Ihr berühmter Satz "Wir schaffen das" wirkte ja in zwei Richtungen. Das "Wir" richtete sich zum einen an die Gesellschaft, ein leidenschaftlicher Appell an die Deutschen, der Herausforderung gleichermaßen großherzig wie zupackend zu begegnen. Zum anderen war es aber auch eine Versicherung einer Staatschefin, die für ihren Apparat bürgte: Wir, die Regierung und ihre Behörden, schaffen das. Eine Million Migranten würde das Land an seine Leistungsgrenze treiben, aber nicht darüber hinaus. Der deutsche Verwaltungsapparat, bekannt für seine emotionsfreie Effizienz, würde ruckeln und zuckeln. Aber er würde die Lage meistern. Das Bamf war dabei nicht eine, sondern die zentrale Behörde. Dies war (und ist) Merkels Versprechen.
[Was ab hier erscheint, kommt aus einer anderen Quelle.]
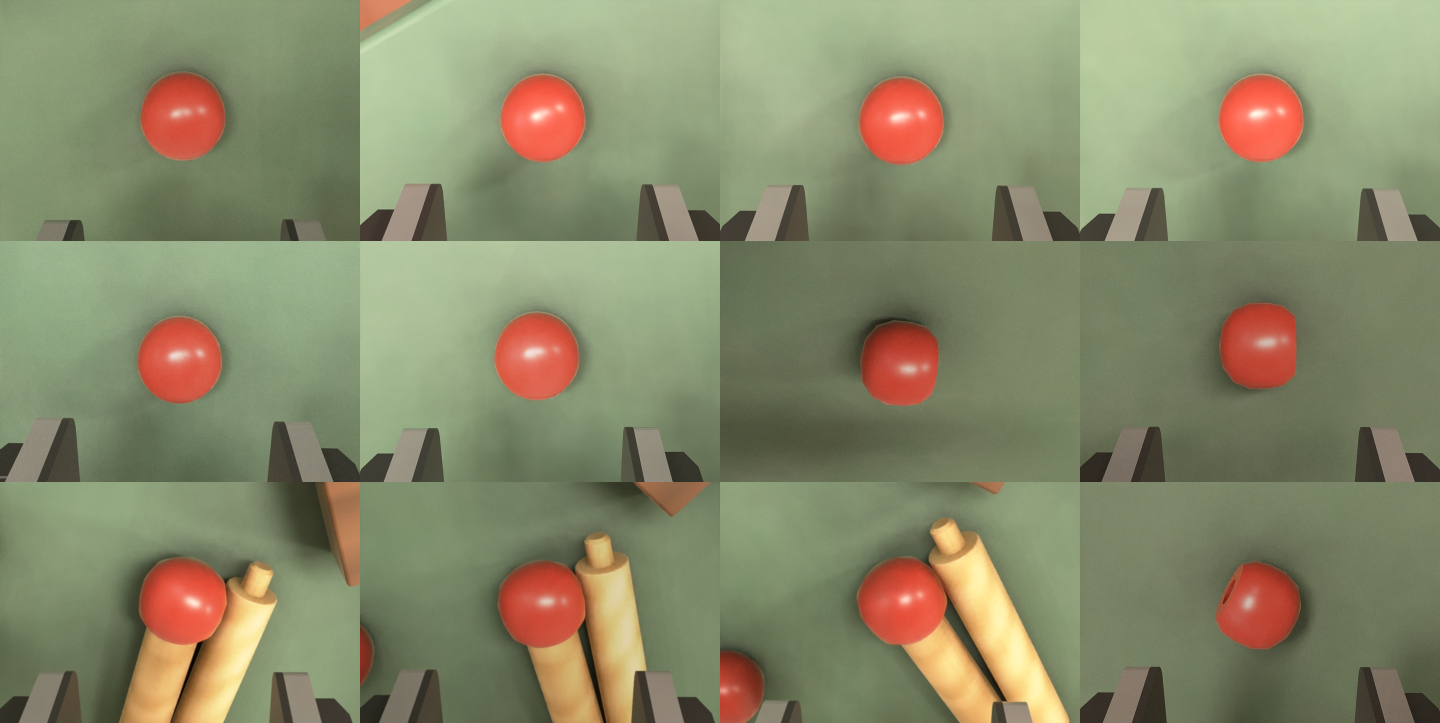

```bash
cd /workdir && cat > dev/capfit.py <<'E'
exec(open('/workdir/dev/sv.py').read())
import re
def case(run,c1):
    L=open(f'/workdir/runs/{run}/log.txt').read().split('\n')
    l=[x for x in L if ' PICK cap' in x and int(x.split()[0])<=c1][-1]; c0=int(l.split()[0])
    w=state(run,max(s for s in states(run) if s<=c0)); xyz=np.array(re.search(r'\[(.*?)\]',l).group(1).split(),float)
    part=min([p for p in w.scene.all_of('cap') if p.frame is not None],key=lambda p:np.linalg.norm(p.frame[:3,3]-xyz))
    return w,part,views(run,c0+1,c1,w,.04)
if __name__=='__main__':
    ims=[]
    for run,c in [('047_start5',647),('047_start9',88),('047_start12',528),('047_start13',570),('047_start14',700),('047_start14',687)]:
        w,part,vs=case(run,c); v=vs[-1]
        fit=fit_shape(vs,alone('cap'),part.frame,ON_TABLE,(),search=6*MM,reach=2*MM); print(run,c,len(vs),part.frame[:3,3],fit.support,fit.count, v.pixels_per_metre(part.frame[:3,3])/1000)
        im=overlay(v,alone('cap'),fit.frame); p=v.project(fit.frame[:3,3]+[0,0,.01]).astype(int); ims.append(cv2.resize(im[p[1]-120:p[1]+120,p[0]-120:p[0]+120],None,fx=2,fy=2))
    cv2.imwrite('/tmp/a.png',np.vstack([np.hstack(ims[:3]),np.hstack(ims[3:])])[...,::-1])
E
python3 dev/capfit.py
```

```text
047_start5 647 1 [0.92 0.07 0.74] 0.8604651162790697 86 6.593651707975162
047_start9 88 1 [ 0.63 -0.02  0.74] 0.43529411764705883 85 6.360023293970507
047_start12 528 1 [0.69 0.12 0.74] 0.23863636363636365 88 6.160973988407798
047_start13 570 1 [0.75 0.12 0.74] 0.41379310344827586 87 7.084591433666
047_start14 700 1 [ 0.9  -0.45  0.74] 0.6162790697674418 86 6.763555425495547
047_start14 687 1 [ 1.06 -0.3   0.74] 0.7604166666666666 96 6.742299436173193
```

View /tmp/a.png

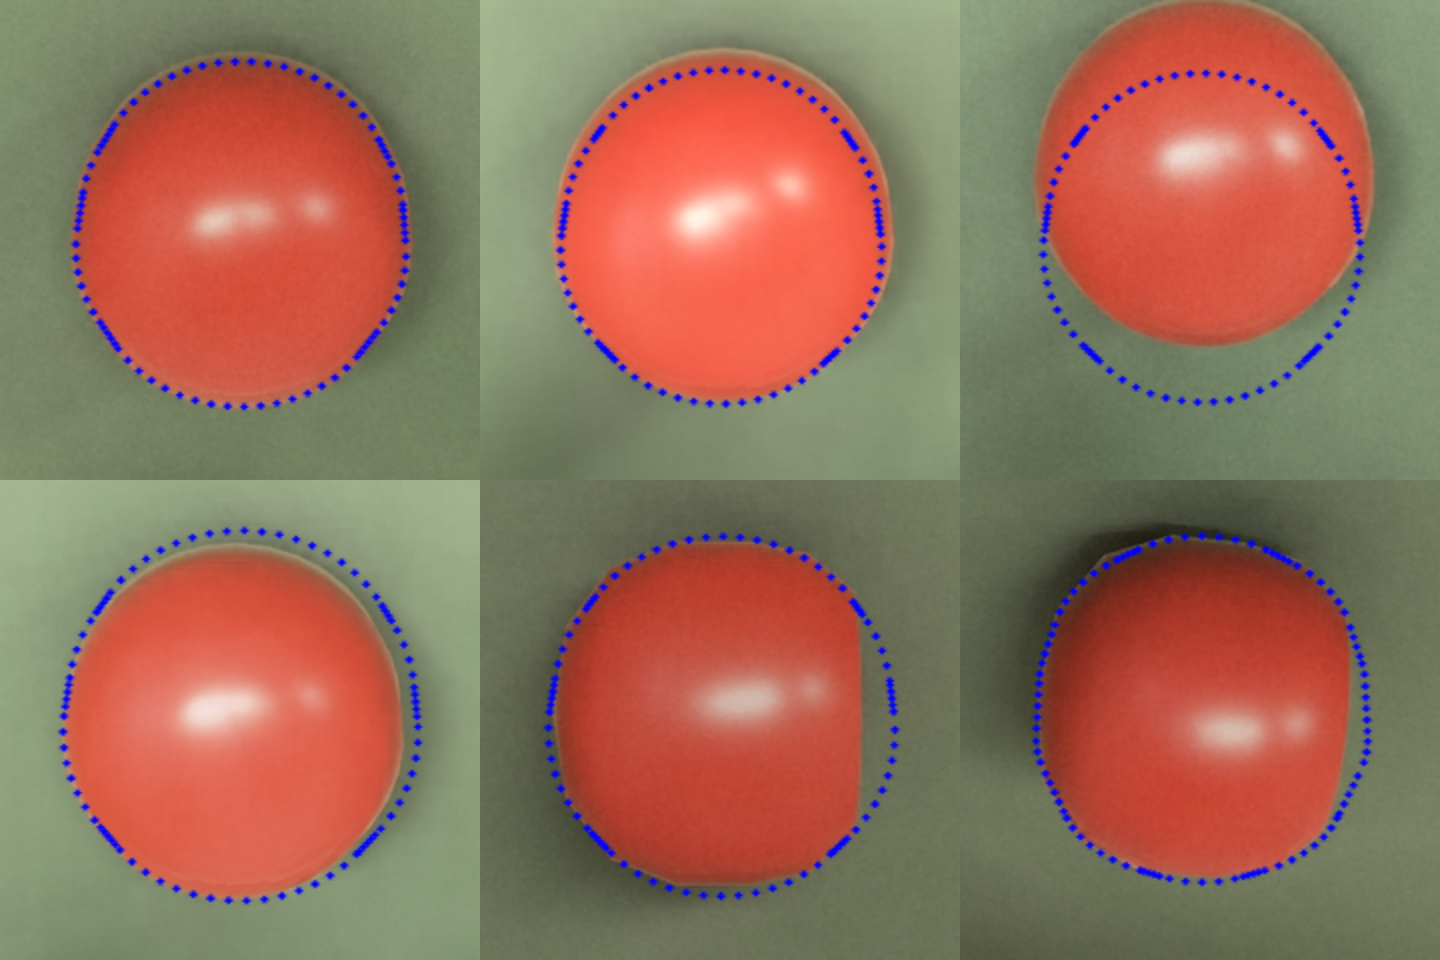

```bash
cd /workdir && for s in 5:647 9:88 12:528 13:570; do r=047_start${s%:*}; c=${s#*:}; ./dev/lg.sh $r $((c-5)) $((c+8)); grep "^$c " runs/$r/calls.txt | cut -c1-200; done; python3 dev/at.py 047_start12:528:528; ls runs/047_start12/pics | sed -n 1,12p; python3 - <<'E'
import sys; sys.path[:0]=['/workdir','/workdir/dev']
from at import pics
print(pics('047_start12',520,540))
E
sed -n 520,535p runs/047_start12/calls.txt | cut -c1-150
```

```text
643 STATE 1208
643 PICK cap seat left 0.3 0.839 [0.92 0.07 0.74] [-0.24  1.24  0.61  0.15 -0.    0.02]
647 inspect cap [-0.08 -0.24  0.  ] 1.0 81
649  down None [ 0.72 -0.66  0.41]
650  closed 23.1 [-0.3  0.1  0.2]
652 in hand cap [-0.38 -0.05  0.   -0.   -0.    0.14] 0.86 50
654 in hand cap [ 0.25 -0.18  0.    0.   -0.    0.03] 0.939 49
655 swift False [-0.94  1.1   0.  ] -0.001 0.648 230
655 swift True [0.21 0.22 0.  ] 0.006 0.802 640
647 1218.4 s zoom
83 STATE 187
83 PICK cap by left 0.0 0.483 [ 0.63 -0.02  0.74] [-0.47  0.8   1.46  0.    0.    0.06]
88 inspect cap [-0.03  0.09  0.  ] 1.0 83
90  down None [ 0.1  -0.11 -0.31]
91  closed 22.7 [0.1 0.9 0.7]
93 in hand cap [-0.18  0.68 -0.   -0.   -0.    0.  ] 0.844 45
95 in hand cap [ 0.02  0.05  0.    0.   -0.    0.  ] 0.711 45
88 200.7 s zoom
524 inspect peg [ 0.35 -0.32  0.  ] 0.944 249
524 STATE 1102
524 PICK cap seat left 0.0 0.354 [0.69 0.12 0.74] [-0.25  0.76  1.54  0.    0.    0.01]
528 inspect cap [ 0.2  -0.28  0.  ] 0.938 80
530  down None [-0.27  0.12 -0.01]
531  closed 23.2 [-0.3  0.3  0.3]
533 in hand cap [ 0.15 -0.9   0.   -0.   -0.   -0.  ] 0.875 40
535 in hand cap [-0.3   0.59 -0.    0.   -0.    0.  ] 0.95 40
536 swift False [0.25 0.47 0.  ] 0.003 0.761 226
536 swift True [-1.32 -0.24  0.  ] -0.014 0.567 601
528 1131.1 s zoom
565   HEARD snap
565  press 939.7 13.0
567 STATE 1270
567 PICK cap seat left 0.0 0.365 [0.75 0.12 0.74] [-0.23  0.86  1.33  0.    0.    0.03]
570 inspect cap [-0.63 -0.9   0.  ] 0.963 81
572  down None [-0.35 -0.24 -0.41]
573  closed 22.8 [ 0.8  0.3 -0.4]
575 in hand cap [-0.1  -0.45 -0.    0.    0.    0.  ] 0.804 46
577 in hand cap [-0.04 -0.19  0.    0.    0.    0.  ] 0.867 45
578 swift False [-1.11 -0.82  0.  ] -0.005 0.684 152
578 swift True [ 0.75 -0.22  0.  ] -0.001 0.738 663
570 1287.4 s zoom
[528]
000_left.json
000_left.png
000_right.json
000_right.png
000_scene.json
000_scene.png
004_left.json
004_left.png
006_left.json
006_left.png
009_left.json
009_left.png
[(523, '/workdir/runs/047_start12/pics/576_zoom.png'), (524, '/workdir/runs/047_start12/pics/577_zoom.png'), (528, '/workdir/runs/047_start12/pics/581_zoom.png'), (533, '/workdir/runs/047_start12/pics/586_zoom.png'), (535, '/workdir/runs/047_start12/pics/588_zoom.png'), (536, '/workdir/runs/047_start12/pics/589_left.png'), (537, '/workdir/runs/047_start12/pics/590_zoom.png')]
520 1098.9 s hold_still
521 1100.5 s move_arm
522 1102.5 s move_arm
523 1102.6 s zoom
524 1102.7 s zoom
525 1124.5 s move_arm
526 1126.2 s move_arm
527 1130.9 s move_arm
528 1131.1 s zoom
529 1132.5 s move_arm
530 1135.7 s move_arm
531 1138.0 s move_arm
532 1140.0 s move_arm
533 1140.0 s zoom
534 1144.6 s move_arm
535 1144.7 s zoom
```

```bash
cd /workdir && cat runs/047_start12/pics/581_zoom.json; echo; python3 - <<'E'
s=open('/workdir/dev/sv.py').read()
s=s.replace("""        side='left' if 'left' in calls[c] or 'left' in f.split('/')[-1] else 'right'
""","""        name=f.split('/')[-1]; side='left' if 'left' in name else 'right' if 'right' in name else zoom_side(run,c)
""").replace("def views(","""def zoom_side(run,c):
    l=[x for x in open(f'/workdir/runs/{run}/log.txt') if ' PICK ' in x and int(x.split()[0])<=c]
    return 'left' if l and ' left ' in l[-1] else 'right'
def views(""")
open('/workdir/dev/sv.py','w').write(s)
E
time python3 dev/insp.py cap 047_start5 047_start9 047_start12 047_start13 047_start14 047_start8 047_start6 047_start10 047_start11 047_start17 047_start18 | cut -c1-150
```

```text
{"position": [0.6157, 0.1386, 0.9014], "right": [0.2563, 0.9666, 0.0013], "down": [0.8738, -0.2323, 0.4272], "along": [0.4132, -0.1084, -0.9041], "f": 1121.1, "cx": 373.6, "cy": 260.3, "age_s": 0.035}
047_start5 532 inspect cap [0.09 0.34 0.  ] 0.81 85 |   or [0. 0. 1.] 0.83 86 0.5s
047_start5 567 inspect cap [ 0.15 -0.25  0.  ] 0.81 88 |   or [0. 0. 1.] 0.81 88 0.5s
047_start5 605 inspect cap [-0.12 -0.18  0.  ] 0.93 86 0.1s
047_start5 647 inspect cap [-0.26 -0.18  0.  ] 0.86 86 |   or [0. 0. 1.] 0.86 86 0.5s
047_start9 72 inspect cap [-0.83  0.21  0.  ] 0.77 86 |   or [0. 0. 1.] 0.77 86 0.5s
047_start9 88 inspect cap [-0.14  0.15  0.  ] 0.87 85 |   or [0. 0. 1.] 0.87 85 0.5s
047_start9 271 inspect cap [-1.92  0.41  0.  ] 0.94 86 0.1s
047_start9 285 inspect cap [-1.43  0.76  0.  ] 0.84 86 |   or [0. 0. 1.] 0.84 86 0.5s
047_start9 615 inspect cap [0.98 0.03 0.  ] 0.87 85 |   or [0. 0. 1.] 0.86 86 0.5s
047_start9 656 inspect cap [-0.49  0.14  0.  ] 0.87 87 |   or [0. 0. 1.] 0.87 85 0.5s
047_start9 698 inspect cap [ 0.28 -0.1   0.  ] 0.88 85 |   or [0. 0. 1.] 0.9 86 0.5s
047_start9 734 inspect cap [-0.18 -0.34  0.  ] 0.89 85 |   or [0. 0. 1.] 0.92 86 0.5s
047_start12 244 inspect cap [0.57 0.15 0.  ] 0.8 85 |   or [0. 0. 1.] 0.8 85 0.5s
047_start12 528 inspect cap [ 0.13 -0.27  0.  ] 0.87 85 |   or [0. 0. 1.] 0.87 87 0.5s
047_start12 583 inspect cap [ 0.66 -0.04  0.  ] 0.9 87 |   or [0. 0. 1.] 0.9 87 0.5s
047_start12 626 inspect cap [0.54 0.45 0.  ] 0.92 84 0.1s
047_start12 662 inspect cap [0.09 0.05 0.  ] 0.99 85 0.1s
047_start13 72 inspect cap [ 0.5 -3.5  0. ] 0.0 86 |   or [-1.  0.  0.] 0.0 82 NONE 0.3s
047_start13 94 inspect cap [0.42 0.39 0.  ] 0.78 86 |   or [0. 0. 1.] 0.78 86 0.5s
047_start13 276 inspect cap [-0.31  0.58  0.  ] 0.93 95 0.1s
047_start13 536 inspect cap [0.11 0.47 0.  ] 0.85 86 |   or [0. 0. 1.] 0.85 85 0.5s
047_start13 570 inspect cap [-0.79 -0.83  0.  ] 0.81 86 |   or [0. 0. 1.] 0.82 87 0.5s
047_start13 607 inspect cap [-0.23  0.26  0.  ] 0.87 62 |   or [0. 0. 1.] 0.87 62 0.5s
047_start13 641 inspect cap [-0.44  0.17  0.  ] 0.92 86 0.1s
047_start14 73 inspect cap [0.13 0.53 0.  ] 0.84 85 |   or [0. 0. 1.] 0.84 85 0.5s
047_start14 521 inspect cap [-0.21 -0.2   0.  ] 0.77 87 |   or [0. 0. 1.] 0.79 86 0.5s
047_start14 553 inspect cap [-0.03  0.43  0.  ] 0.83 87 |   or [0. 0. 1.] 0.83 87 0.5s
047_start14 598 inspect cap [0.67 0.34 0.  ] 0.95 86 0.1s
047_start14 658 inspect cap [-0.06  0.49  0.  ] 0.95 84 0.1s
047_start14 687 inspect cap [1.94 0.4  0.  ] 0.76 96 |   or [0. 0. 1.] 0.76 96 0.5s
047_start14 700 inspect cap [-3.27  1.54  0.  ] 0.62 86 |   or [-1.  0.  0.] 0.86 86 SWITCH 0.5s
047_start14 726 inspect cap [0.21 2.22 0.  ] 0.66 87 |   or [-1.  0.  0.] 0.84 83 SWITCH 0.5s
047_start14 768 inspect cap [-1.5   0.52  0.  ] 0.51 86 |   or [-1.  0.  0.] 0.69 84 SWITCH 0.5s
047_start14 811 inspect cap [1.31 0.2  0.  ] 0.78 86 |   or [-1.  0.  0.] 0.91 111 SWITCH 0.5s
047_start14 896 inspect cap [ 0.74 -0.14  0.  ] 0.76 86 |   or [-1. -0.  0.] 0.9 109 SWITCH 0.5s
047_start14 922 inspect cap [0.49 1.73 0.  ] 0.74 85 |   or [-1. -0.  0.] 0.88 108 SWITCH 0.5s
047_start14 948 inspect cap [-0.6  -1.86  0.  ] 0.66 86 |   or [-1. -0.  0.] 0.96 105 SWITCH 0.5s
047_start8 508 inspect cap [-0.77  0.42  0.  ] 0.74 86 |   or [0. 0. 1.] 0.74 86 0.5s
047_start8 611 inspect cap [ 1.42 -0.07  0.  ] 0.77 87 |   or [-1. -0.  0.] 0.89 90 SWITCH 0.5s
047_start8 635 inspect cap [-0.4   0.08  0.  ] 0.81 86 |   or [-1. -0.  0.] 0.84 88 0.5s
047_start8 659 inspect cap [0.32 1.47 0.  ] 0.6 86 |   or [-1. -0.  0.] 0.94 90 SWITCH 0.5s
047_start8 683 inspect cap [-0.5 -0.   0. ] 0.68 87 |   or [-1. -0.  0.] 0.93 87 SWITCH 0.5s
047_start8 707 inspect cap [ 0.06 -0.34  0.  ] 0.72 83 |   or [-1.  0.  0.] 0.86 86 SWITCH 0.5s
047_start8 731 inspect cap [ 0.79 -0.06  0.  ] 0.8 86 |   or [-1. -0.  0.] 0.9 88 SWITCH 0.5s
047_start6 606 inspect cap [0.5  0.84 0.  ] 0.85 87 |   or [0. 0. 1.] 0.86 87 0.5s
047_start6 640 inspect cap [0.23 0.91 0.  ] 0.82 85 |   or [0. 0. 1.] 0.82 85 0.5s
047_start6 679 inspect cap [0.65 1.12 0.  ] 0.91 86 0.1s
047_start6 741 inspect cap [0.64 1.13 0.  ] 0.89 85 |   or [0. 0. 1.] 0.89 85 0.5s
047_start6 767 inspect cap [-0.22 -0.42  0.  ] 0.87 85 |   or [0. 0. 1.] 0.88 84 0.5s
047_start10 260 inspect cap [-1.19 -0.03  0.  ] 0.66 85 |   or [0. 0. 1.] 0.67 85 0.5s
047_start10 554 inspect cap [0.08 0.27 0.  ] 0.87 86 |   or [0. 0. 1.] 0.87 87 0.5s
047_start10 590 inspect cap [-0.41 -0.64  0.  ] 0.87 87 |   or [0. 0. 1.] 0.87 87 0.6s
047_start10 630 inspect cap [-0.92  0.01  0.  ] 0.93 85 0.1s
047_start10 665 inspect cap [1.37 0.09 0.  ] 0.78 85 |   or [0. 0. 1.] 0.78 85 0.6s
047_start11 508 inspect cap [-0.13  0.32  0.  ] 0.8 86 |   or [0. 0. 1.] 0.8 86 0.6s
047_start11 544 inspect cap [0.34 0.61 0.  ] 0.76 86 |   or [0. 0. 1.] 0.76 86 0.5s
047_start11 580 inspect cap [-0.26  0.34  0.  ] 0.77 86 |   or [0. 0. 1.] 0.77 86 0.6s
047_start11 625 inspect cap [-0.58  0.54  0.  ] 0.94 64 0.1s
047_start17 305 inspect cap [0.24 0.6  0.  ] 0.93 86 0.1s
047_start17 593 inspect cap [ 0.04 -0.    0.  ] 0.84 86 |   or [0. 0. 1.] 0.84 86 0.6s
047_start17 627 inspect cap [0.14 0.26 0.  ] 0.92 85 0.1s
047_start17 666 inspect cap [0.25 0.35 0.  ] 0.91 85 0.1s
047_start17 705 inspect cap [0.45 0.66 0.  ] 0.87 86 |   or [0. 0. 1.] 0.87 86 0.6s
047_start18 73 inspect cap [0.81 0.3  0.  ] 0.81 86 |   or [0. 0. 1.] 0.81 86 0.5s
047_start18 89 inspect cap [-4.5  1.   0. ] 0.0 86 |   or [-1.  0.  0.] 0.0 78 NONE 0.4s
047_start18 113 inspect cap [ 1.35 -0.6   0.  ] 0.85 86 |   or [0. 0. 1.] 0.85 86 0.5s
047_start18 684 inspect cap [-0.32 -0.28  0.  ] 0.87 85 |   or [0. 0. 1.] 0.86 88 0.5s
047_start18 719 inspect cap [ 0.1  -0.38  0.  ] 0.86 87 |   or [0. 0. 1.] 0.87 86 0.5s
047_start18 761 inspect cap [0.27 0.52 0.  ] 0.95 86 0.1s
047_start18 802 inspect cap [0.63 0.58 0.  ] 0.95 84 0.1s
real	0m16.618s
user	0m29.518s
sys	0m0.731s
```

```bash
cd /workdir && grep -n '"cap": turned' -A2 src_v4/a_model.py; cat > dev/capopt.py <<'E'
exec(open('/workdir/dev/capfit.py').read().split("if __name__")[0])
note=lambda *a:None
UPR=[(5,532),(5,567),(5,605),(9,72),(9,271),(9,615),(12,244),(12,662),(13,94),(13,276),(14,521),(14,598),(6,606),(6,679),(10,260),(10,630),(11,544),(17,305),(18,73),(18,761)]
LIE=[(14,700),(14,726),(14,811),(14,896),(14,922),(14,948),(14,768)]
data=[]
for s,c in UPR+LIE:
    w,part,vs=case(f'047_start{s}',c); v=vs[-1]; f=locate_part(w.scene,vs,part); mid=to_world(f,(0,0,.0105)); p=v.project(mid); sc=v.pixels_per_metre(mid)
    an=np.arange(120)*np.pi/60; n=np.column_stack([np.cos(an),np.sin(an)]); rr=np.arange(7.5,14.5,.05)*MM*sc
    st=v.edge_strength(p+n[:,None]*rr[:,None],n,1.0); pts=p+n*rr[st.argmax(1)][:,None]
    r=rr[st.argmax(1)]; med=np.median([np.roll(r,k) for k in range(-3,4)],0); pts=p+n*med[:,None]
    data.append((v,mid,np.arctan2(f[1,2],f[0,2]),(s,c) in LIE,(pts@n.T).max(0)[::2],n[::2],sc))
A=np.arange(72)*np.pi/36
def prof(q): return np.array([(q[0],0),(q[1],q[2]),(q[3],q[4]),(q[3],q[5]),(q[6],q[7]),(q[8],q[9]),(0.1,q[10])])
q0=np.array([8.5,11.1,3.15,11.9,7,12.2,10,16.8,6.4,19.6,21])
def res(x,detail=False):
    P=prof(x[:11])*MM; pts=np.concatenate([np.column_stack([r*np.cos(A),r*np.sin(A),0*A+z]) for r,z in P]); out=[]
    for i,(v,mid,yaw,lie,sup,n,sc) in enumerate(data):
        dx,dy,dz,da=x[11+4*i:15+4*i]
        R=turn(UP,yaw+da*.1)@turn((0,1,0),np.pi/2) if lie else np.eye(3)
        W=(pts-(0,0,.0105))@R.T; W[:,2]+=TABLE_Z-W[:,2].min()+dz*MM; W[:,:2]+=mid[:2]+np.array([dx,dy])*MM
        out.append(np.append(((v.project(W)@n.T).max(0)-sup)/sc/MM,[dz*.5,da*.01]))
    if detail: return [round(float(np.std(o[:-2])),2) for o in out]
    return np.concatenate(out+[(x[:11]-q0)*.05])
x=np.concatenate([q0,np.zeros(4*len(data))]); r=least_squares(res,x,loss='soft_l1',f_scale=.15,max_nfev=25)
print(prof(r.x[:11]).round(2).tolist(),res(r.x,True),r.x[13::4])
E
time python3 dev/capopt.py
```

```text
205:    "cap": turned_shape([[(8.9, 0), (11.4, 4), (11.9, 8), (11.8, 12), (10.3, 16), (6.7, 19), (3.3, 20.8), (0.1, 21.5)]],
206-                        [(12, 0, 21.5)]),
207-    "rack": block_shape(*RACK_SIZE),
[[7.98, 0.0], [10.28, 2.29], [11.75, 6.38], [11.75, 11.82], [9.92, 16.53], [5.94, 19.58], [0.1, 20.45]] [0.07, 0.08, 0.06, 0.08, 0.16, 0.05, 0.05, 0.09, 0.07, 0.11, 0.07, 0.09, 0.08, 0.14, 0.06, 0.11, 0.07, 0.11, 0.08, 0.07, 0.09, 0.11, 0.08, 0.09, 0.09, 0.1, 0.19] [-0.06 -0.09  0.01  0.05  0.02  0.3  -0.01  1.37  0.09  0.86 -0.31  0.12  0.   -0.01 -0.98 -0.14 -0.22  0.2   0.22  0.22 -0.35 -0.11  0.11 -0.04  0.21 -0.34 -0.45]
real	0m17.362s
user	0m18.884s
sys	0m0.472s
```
Jeden Tag lernt das Land derzeit ein bisschen mehr, wie schwierig und partiell schlecht die Umsetzung verlaufen ist: dass das Bamf keine gut geölte Behörde ist; dass das Innenministerium noch keinen Plan hat, sondern nur einen nationalgefühlig daherredenden Minister; dass das Kanzleramt von seiner Führungsrolle in der Flüchtlingspolitik nicht mehr viel wissen will.

Deshalb irren Teile von SPD und CDU, Grüne und Linkspartei, wenn sie meinen, man könne die Verfehlungen in ein, zwei oder drei Sondersitzungen des Innenausschusses erörtern.

Aufzuarbeiten ist die Umsetzung einer der großen politischen Entscheidungen dieser Zeit, mit einem in Teilen multiplen Versagen, das in Bremen sichtbar wurde, aber untrennbar mit dem Kanzleramt verbunden ist. Ein Untersuchungsausschuss wäre nicht dazu da, mit der Entscheidung der Kanzlerin abzurechnen, Menschen in Not ins Land zu lassen – wohl aber damit, wie die Regierung mit den Folgen umging.

Der Ausschuss müsste zugleich die Chance wahrnehmen, sich gegen die rechten Schreihälse von der AfD darüber zu verständigen, worum es eigentlich geht: wie dieses Land mit Migranten menschlich, sozial verträglich und rechtsstaatlich zugleich umgeht, ohne in Hysterie zu verfallen.

Die lustvoll zelebrierten Details, die nun Tag für Tag durchsickern, verbunden mit dem von den Rechtspopulisten genährten Gefühl, da solle etwas vertuscht werden, spielen der AfD jedenfalls mehr in die Hände als eine ehrliche Aufklärung. Die Deutschen verzeihen Merkel viel, sogar das Eingeständnis von Fehlern. Aber sie haben ein feines Gespür dafür, wann die Kanzlerin versucht, Pannen trotzig wegzuschweigen.